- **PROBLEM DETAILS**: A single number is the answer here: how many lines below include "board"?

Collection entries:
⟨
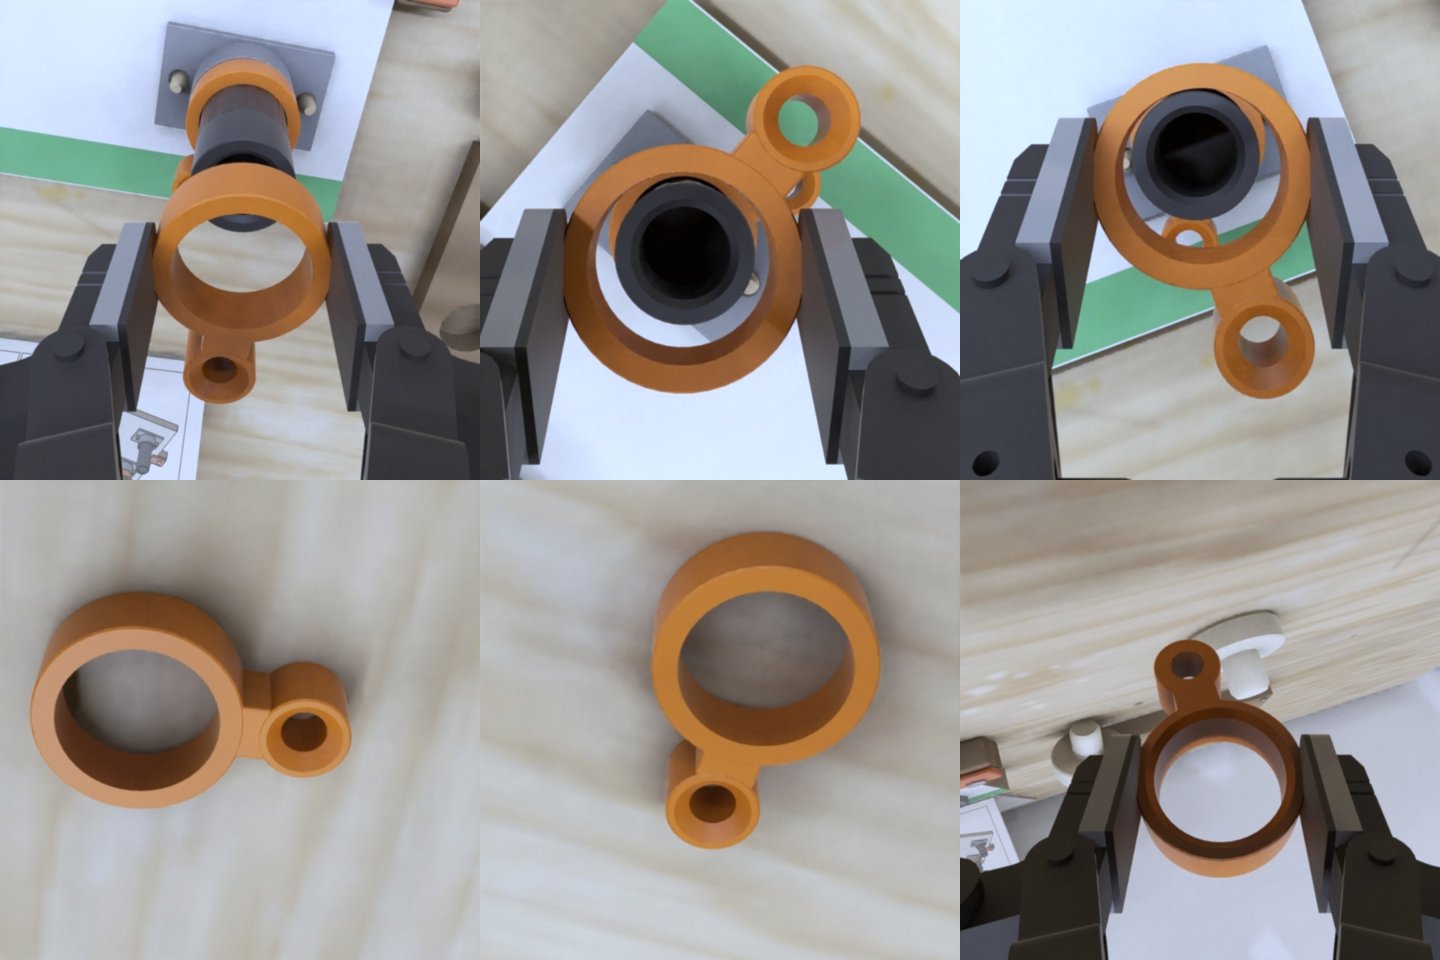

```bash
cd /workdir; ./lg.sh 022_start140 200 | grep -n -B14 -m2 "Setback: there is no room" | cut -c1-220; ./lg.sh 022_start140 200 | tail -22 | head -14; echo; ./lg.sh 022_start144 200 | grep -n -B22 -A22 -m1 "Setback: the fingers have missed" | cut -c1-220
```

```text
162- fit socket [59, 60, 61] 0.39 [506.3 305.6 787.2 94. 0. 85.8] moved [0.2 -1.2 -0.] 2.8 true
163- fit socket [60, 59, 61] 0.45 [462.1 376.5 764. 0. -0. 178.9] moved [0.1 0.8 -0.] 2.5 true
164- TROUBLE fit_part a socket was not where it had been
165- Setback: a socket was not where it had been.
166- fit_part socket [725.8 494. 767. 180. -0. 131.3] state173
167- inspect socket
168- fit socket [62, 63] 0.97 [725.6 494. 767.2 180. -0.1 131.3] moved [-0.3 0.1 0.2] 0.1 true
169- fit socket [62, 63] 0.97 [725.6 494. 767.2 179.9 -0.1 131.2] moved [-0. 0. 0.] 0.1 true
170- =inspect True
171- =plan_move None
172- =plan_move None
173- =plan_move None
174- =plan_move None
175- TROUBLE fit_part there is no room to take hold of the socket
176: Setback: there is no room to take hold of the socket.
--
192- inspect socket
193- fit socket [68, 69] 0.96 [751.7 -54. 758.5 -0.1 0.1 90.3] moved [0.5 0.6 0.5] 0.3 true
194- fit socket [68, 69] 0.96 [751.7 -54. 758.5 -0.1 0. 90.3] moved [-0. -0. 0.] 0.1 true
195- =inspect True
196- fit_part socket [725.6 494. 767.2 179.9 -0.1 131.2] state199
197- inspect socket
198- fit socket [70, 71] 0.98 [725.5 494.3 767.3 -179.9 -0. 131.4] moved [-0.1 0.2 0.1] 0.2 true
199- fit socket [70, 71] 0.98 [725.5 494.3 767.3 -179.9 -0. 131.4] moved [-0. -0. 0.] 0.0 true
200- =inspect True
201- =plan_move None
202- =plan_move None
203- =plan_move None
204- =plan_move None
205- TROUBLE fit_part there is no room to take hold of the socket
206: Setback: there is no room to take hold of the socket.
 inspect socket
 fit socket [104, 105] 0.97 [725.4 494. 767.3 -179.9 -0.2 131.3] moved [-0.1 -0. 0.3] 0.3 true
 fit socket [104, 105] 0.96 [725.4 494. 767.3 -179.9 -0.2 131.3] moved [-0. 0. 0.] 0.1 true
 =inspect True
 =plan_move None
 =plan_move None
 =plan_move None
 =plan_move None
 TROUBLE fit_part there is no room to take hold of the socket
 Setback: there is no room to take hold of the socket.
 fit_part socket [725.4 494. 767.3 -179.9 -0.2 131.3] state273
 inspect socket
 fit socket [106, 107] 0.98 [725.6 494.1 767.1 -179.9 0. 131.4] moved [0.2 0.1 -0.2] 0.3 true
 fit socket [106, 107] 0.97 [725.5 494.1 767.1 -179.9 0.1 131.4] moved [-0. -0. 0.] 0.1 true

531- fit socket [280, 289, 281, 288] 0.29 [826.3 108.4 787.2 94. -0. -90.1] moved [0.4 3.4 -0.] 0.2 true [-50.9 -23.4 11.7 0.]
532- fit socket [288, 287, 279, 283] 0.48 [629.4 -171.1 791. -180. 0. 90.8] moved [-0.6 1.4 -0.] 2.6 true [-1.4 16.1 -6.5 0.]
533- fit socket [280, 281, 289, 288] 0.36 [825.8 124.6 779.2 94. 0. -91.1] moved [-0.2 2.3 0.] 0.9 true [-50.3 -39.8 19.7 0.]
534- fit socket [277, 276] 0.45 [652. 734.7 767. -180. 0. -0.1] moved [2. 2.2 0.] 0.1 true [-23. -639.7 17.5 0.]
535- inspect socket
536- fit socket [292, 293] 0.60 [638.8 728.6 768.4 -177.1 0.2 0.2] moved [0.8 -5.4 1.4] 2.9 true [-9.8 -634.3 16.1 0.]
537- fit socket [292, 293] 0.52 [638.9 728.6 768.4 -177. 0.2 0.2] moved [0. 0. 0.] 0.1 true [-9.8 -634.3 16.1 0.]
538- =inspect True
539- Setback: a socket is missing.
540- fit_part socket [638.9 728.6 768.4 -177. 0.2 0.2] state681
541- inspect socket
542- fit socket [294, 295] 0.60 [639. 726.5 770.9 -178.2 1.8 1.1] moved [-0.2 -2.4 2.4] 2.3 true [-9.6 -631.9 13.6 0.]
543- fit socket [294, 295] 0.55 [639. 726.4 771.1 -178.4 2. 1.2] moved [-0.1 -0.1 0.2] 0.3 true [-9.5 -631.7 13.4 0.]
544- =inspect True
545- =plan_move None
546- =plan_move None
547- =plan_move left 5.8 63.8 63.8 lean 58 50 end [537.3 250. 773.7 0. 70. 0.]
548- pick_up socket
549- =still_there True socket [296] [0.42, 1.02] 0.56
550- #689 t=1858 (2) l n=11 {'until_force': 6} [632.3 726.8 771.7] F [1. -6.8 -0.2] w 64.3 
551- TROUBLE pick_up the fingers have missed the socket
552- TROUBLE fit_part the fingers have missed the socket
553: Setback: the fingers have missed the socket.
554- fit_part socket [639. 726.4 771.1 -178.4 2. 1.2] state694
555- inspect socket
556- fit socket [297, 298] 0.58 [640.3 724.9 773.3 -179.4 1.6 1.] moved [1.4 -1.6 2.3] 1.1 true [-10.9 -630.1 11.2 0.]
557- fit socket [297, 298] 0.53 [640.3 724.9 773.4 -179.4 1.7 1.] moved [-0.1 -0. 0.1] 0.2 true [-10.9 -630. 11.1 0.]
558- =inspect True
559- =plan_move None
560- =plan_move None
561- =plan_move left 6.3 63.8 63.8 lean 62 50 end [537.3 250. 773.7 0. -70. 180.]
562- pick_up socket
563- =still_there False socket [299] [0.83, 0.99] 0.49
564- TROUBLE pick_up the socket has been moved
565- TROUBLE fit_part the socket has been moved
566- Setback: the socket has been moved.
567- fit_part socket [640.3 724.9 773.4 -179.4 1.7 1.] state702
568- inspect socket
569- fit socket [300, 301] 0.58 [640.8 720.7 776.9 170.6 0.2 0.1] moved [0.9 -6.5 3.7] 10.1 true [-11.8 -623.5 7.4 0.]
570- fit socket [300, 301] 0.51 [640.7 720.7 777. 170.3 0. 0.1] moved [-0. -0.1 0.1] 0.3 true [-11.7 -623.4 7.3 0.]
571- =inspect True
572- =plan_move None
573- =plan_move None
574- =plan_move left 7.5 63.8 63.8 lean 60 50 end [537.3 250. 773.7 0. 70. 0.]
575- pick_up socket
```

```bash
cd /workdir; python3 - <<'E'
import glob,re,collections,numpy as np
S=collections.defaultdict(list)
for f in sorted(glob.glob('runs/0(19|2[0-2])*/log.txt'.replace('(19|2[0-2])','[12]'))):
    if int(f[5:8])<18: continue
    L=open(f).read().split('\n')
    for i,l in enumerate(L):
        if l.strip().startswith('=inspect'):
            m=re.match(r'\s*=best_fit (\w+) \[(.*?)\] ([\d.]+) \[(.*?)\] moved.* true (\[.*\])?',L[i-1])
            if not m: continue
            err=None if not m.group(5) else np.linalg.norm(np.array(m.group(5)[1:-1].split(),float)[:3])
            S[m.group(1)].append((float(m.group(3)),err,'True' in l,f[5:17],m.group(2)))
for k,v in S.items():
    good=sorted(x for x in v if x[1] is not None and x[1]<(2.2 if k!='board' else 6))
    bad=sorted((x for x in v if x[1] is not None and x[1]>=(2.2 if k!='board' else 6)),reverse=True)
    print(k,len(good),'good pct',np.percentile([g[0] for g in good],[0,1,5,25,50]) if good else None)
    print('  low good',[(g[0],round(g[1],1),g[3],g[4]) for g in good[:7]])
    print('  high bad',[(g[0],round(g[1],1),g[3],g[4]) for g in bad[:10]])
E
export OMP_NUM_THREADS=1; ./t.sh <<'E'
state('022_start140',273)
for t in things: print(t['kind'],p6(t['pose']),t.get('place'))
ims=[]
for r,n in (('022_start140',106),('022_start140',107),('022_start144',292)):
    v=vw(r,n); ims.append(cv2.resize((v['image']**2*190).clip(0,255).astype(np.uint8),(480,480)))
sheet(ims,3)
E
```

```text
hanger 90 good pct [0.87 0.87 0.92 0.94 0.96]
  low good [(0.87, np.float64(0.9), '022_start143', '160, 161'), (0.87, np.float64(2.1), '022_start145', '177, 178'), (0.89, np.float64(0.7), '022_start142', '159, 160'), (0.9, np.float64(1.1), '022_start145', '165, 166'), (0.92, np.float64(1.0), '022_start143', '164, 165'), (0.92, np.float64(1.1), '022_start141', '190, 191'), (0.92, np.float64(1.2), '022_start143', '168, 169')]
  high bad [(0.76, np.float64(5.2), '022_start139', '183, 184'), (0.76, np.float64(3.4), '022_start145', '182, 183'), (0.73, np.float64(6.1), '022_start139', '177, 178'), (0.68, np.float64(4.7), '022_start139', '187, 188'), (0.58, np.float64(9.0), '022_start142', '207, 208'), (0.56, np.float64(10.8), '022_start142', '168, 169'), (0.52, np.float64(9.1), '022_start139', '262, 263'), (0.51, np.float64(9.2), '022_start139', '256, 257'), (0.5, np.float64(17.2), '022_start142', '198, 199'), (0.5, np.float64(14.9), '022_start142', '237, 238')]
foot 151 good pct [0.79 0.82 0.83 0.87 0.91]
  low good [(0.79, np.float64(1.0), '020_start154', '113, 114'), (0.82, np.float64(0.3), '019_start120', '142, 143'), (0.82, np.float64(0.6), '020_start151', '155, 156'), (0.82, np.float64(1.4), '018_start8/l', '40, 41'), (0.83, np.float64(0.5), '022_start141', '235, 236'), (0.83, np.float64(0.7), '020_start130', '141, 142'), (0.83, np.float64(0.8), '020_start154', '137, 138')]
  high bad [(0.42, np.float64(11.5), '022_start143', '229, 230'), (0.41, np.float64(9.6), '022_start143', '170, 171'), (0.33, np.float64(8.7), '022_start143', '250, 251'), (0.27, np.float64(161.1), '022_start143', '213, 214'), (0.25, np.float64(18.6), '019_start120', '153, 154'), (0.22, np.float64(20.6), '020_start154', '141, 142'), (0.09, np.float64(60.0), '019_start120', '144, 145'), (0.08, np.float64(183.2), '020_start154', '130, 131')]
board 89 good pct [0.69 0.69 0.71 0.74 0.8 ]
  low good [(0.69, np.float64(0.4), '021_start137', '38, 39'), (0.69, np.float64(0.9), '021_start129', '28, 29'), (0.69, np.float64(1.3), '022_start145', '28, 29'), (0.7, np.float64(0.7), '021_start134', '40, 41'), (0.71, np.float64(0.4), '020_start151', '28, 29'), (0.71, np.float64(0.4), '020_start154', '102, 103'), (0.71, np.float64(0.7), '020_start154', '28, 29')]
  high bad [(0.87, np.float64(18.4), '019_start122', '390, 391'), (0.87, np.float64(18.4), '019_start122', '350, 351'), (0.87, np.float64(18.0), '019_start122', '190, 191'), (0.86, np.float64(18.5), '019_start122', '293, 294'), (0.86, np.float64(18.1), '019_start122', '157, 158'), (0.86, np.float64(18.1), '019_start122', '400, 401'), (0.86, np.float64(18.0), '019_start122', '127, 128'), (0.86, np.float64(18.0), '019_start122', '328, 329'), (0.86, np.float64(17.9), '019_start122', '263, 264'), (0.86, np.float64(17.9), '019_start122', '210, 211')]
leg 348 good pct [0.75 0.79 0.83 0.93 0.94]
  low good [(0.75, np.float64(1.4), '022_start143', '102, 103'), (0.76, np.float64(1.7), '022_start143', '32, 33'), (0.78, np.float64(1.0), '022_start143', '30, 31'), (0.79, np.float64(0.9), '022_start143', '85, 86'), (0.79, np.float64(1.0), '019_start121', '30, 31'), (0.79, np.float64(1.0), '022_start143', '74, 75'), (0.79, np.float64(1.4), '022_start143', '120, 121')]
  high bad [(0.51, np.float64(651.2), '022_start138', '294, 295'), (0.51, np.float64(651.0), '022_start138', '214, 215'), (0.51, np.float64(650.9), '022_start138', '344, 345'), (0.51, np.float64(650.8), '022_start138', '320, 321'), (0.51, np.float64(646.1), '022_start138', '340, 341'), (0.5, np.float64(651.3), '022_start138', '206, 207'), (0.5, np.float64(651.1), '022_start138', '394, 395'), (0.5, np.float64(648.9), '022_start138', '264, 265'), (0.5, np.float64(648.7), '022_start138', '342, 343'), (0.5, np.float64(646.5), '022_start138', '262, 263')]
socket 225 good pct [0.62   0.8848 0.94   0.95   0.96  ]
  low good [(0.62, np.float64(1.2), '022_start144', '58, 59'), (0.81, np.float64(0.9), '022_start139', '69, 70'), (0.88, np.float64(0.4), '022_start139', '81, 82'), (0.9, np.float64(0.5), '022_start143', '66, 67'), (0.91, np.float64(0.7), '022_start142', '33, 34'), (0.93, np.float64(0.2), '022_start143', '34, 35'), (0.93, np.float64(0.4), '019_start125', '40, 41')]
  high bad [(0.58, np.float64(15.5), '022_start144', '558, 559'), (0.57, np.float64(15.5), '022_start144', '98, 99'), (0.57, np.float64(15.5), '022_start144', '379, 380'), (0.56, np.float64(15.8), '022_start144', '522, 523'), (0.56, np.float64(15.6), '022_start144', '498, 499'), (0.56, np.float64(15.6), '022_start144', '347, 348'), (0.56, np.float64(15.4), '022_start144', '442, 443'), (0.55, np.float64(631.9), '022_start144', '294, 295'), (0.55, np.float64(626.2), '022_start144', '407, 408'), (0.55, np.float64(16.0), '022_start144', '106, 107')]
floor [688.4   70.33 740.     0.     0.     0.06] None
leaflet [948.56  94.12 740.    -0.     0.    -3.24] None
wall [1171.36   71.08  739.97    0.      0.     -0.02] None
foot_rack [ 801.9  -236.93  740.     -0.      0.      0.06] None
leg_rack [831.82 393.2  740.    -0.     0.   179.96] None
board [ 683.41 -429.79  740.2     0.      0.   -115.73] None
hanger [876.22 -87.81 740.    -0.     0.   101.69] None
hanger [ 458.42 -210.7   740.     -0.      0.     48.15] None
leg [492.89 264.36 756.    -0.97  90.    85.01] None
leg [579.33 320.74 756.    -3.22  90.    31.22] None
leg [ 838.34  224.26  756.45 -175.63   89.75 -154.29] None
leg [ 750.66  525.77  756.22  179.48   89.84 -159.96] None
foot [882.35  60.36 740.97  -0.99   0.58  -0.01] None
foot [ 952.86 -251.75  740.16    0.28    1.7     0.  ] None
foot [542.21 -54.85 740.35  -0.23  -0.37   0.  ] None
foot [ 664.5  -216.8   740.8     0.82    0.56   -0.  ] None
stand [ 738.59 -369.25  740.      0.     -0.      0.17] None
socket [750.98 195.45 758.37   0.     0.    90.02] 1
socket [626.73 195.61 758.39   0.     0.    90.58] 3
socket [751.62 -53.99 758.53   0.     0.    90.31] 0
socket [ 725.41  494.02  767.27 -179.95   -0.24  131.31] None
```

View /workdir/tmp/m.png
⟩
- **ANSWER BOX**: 4